Ray Mason

Personal information
- Full name: Raymond Mason
- Died: 2003

Playing information
- Position: Halfback
Club
| Years | Team | Pld | T | G | FG | P |
| 1951–57 | South Sydney | 90 | 6 | 0 | 0 | 18 |
- Source:

= Ray Mason =

Australian rugby league footballer

Ray Mason was an Australian rugby league footballer who played in the 1950s for South Sydney as a . He played for the club during their golden era in the 1950s, when the club won 5 premierships with Mason being a member in 3 of those premiership victories.

==Club career==
Mason began his first grade career in 1951. That year, Mason won his first premiership with Souths as they defeated Manly 42–14 at the Sydney Cricket Ground.
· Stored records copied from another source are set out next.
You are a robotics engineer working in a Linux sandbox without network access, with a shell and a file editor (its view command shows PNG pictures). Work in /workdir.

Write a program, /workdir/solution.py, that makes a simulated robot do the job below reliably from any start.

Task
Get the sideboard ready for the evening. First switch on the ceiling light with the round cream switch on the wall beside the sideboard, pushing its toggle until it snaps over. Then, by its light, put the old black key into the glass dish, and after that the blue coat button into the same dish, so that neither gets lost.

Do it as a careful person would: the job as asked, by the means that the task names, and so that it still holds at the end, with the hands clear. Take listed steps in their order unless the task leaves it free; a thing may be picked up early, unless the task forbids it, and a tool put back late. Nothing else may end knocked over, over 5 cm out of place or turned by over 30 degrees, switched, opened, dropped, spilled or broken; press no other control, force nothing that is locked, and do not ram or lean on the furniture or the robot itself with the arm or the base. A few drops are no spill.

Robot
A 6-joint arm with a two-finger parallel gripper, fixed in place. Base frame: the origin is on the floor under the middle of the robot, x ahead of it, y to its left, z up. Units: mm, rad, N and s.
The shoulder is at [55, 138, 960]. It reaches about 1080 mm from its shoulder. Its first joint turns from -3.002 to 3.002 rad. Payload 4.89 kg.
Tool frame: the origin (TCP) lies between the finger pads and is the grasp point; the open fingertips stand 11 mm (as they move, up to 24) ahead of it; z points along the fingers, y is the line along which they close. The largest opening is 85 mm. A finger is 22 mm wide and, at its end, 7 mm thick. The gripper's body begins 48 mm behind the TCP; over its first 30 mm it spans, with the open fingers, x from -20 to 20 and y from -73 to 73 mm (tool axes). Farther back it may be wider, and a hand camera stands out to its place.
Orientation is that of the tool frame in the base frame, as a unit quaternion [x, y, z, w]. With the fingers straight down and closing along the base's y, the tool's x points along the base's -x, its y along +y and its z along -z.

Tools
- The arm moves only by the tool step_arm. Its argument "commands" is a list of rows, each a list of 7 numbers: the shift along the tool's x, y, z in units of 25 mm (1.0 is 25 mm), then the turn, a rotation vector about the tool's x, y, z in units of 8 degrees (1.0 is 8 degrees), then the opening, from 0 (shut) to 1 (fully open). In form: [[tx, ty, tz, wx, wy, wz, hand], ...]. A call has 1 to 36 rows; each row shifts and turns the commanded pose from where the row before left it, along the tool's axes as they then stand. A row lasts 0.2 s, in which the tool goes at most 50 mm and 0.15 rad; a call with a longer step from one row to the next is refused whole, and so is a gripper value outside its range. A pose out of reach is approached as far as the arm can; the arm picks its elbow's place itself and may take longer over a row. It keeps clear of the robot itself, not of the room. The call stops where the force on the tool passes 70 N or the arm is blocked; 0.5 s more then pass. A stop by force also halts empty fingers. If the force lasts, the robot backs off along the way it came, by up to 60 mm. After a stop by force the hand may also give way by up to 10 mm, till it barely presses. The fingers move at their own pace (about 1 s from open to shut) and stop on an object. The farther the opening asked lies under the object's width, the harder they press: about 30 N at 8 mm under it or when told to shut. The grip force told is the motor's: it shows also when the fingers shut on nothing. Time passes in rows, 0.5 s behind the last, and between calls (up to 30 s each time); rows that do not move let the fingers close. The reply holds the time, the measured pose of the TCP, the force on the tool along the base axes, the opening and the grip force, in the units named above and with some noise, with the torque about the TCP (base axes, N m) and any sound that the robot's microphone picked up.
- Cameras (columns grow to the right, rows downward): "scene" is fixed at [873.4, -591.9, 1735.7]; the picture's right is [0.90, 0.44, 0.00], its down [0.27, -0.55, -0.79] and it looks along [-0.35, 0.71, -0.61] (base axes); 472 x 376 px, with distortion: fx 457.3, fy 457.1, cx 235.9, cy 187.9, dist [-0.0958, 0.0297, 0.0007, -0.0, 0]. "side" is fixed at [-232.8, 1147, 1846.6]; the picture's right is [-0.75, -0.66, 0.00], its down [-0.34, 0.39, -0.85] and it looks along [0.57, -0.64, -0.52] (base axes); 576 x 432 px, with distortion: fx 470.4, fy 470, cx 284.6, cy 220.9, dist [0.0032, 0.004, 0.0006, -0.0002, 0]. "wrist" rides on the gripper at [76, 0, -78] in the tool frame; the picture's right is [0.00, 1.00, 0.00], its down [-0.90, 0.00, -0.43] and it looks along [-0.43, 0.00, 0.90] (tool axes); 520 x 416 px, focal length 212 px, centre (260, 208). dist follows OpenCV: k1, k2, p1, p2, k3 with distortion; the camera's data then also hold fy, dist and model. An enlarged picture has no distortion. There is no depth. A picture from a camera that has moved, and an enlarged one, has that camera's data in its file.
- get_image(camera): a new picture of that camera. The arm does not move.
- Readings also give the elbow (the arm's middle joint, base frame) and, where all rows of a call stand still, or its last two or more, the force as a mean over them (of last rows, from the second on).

Mason missed out playing in the following year's grand final against Western Suburbs due to injury. He was a member of the Souths sides which won the premiership in 1953 and 1954, defeating St George and Newtown respectively. Mason played on with Souths for 3 more years, but was not a member of the 1955 premiership winning side which defeated Newtown 12–11.

==Later life==
Mason coached the third grade South Sydney side from 1958 to 1965, and guided them to a premiership in 1963. He was made a life member of the club in 1965, and served as a committee member. Mason later became director of the South Sydney leagues club for seven years.